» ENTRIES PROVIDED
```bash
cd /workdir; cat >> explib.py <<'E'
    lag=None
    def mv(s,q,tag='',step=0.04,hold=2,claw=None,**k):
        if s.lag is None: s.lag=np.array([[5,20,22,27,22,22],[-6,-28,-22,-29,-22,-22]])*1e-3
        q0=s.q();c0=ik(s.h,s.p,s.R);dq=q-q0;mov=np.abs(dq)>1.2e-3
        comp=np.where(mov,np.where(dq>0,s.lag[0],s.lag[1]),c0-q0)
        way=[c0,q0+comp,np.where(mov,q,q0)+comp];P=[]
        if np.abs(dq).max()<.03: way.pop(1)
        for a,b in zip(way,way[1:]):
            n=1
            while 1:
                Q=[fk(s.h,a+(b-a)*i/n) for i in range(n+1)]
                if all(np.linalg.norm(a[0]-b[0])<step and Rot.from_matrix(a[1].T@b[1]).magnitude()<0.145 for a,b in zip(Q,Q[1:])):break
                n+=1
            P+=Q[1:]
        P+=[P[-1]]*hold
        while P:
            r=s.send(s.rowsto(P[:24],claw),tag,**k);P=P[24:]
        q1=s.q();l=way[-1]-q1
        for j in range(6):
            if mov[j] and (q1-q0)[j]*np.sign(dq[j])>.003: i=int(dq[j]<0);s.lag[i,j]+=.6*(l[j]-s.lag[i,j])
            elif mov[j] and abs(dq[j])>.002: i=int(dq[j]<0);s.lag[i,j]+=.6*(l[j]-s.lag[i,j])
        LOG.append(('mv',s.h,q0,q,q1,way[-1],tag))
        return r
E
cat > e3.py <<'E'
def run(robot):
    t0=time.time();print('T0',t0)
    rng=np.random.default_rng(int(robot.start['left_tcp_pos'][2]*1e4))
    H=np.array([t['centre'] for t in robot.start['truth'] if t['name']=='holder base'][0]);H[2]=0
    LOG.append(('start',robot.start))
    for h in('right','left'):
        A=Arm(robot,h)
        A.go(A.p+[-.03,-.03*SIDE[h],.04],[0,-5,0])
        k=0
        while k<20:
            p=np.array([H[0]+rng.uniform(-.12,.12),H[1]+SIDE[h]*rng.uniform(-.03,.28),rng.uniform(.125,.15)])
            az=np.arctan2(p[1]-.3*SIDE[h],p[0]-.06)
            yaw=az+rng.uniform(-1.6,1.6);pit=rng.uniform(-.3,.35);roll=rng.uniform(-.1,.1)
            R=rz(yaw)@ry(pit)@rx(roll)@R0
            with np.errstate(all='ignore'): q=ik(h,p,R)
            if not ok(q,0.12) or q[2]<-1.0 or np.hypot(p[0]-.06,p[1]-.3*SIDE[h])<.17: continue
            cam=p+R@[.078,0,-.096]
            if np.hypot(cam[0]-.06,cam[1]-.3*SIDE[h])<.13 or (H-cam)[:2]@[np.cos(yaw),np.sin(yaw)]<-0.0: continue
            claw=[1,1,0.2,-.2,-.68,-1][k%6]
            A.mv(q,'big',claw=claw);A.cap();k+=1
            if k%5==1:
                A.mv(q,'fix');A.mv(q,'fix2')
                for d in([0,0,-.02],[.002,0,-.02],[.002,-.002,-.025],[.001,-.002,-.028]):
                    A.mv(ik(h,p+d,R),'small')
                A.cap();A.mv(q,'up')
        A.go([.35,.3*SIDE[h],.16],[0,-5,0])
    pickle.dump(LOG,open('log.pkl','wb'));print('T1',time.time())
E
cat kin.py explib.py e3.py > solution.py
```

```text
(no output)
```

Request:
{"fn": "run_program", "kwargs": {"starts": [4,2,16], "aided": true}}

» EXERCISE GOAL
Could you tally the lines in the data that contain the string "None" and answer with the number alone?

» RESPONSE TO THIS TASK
3